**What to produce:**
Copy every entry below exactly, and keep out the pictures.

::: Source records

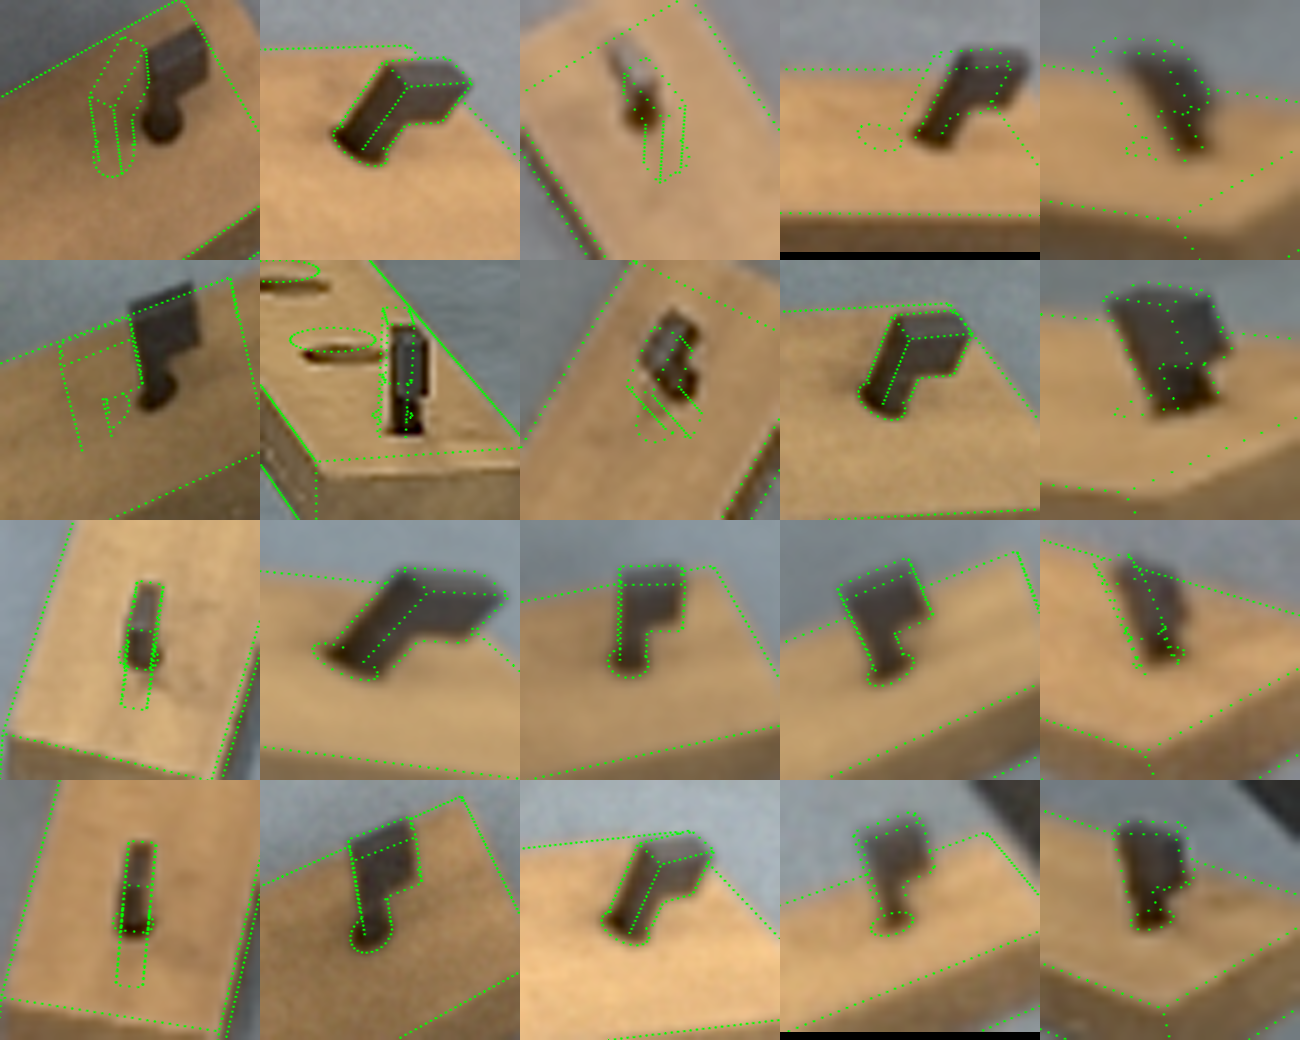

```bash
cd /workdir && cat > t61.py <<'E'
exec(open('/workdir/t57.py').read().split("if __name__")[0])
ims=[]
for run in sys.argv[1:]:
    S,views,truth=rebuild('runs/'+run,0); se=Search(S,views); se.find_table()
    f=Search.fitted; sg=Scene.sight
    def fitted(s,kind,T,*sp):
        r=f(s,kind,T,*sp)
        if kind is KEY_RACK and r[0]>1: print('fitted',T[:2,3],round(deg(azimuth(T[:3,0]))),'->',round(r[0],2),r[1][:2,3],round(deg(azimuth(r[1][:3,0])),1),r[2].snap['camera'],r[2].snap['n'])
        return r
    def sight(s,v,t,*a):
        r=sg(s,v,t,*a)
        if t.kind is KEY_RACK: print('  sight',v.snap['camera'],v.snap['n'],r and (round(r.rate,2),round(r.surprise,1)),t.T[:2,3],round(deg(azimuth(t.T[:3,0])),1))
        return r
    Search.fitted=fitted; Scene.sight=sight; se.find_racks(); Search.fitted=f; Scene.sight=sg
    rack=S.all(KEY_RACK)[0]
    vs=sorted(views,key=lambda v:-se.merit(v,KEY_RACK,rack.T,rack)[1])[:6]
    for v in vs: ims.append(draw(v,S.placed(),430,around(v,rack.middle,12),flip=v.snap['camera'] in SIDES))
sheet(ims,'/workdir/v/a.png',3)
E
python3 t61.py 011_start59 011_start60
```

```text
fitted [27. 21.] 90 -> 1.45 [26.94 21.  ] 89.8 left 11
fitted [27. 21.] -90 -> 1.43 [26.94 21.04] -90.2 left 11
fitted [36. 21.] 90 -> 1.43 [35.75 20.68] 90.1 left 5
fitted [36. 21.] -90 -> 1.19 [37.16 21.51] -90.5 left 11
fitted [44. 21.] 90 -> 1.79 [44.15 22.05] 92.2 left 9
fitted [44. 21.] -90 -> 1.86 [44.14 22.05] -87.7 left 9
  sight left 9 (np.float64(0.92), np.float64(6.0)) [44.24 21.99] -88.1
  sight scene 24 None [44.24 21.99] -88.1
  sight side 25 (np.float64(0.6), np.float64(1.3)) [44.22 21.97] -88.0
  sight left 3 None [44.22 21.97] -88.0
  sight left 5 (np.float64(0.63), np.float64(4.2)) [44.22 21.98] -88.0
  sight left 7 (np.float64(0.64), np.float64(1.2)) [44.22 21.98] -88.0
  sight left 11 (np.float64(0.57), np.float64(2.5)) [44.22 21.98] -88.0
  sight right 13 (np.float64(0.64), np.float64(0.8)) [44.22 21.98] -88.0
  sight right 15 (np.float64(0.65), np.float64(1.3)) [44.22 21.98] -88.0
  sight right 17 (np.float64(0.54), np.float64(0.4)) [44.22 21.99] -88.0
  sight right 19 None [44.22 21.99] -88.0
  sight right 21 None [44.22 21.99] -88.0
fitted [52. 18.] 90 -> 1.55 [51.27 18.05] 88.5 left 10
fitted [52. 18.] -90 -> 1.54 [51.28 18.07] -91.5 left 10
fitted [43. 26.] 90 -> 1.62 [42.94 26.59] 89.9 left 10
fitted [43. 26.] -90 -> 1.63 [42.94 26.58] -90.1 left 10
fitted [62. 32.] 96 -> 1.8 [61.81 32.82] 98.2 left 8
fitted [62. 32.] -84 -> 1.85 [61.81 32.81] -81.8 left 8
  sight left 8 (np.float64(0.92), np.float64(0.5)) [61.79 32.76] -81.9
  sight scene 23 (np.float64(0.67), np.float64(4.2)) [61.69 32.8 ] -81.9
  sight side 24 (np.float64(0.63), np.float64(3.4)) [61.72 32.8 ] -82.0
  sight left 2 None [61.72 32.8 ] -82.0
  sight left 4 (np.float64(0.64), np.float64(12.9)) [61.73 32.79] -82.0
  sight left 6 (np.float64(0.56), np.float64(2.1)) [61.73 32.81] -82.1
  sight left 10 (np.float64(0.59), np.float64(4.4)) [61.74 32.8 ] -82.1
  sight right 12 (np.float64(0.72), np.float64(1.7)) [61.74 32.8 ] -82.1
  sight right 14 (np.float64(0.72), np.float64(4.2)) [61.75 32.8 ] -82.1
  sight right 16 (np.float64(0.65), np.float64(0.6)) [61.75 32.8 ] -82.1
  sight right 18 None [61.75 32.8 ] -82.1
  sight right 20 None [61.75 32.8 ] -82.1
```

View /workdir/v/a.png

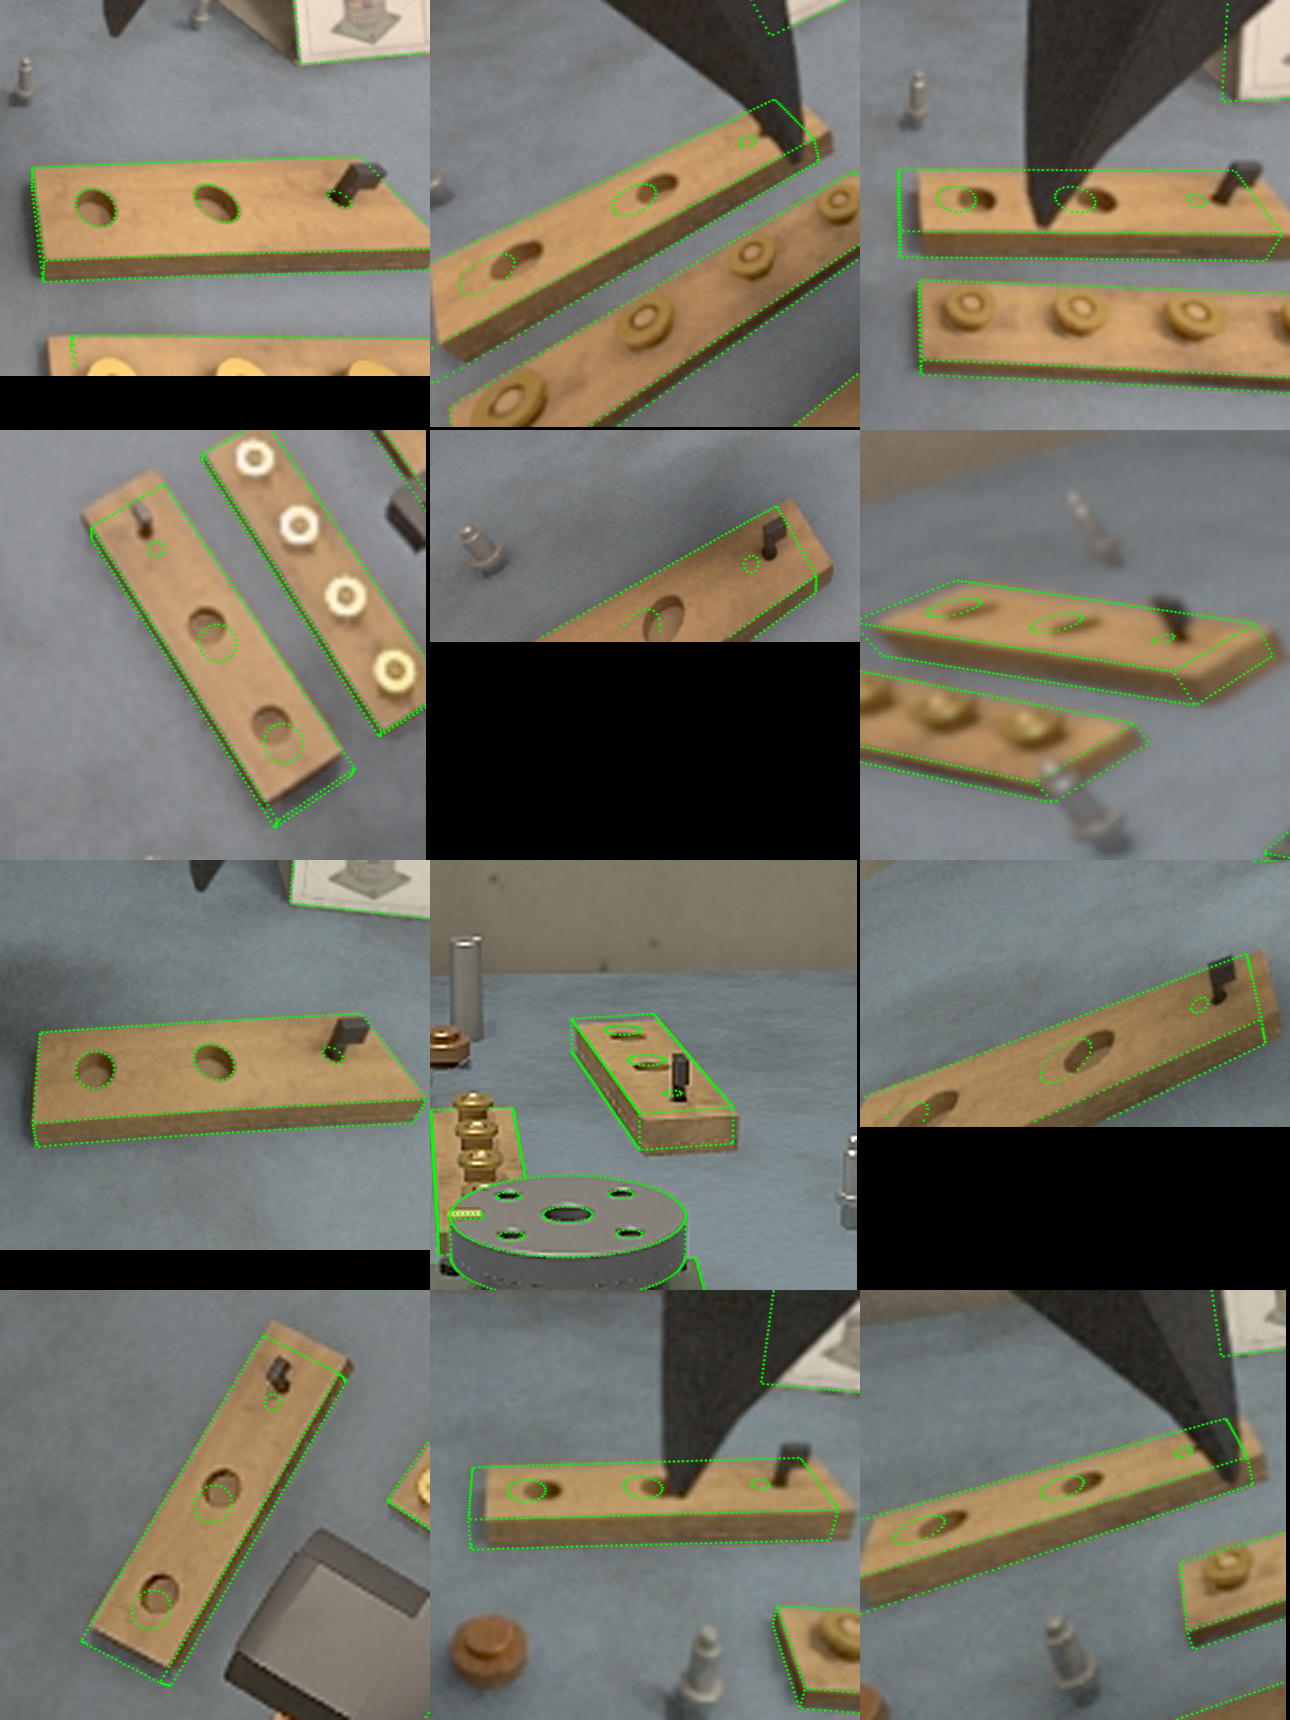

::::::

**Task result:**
```bash
cd /workdir && cat > t61.py <<'E'
exec(open('/workdir/t57.py').read().split("if __name__")[0])
ims=[]
for run in sys.argv[1:]:
    S,views,truth=rebuild('runs/'+run,0); se=Search(S,views); se.find_table()
    f=Search.fitted; sg=Scene.sight
    def fitted(s,kind,T,*sp):
        r=f(s,kind,T,*sp)
        if kind is KEY_RACK and r[0]>1: print('fitted',T[:2,3],round(deg(azimuth(T[:3,0]))),'->',round(r[0],2),r[1][:2,3],round(deg(azimuth(r[1][:3,0])),1),r[2].snap['camera'],r[2].snap['n'])
        return r
    def sight(s,v,t,*a):
        r=sg(s,v,t,*a)
        if t.kind is KEY_RACK: print('  sight',v.snap['camera'],v.snap['n'],r and (round(r.rate,2),round(r.surprise,1)),t.T[:2,3],round(deg(azimuth(t.T[:3,0])),1))
        return r
    Search.fitted=fitted; Scene.sight=sight; se.find_racks(); Search.fitted=f; Scene.sight=sg
    rack=S.all(KEY_RACK)[0]
    vs=sorted(views,key=lambda v:-se.merit(v,KEY_RACK,rack.T,rack)[1])[:6]
    for v in vs: ims.append(draw(v,S.placed(),430,around(v,rack.middle,12),flip=v.snap['camera'] in SIDES))
sheet(ims,'/workdir/v/a.png',3)
E
python3 t61.py 011_start59 011_start60
```

```text
fitted [27. 21.] 90 -> 1.45 [26.94 21.  ] 89.8 left 11
fitted [27. 21.] -90 -> 1.43 [26.94 21.04] -90.2 left 11
fitted [36. 21.] 90 -> 1.43 [35.75 20.68] 90.1 left 5
fitted [36. 21.] -90 -> 1.19 [37.16 21.51] -90.5 left 11
fitted [44. 21.] 90 -> 1.79 [44.15 22.05] 92.2 left 9
fitted [44. 21.] -90 -> 1.86 [44.14 22.05] -87.7 left 9
  sight left 9 (np.float64(0.92), np.float64(6.0)) [44.24 21.99] -88.1
  sight scene 24 None [44.24 21.99] -88.1
  sight side 25 (np.float64(0.6), np.float64(1.3)) [44.22 21.97] -88.0
  sight left 3 None [44.22 21.97] -88.0
  sight left 5 (np.float64(0.63), np.float64(4.2)) [44.22 21.98] -88.0
  sight left 7 (np.float64(0.64), np.float64(1.2)) [44.22 21.98] -88.0
  sight left 11 (np.float64(0.57), np.float64(2.5)) [44.22 21.98] -88.0
  sight right 13 (np.float64(0.64), np.float64(0.8)) [44.22 21.98] -88.0
  sight right 15 (np.float64(0.65), np.float64(1.3)) [44.22 21.98] -88.0
  sight right 17 (np.float64(0.54), np.float64(0.4)) [44.22 21.99] -88.0
  sight right 19 None [44.22 21.99] -88.0
  sight right 21 None [44.22 21.99] -88.0
fitted [52. 18.] 90 -> 1.55 [51.27 18.05] 88.5 left 10
fitted [52. 18.] -90 -> 1.54 [51.28 18.07] -91.5 left 10
fitted [43. 26.] 90 -> 1.62 [42.94 26.59] 89.9 left 10
fitted [43. 26.] -90 -> 1.63 [42.94 26.58] -90.1 left 10
fitted [62. 32.] 96 -> 1.8 [61.81 32.82] 98.2 left 8
fitted [62. 32.] -84 -> 1.85 [61.81 32.81] -81.8 left 8
  sight left 8 (np.float64(0.92), np.float64(0.5)) [61.79 32.76] -81.9
  sight scene 23 (np.float64(0.67), np.float64(4.2)) [61.69 32.8 ] -81.9
  sight side 24 (np.float64(0.63), np.float64(3.4)) [61.72 32.8 ] -82.0
  sight left 2 None [61.72 32.8 ] -82.0
  sight left 4 (np.float64(0.64), np.float64(12.9)) [61.73 32.79] -82.0
  sight left 6 (np.float64(0.56), np.float64(2.1)) [61.73 32.81] -82.1
  sight left 10 (np.float64(0.59), np.float64(4.4)) [61.74 32.8 ] -82.1
  sight right 12 (np.float64(0.72), np.float64(1.7)) [61.74 32.8 ] -82.1
  sight right 14 (np.float64(0.72), np.float64(4.2)) [61.75 32.8 ] -82.1
  sight right 16 (np.float64(0.65), np.float64(0.6)) [61.75 32.8 ] -82.1
  sight right 18 None [61.75 32.8 ] -82.1
  sight right 20 None [61.75 32.8 ] -82.1
```

View /workdir/v/a.png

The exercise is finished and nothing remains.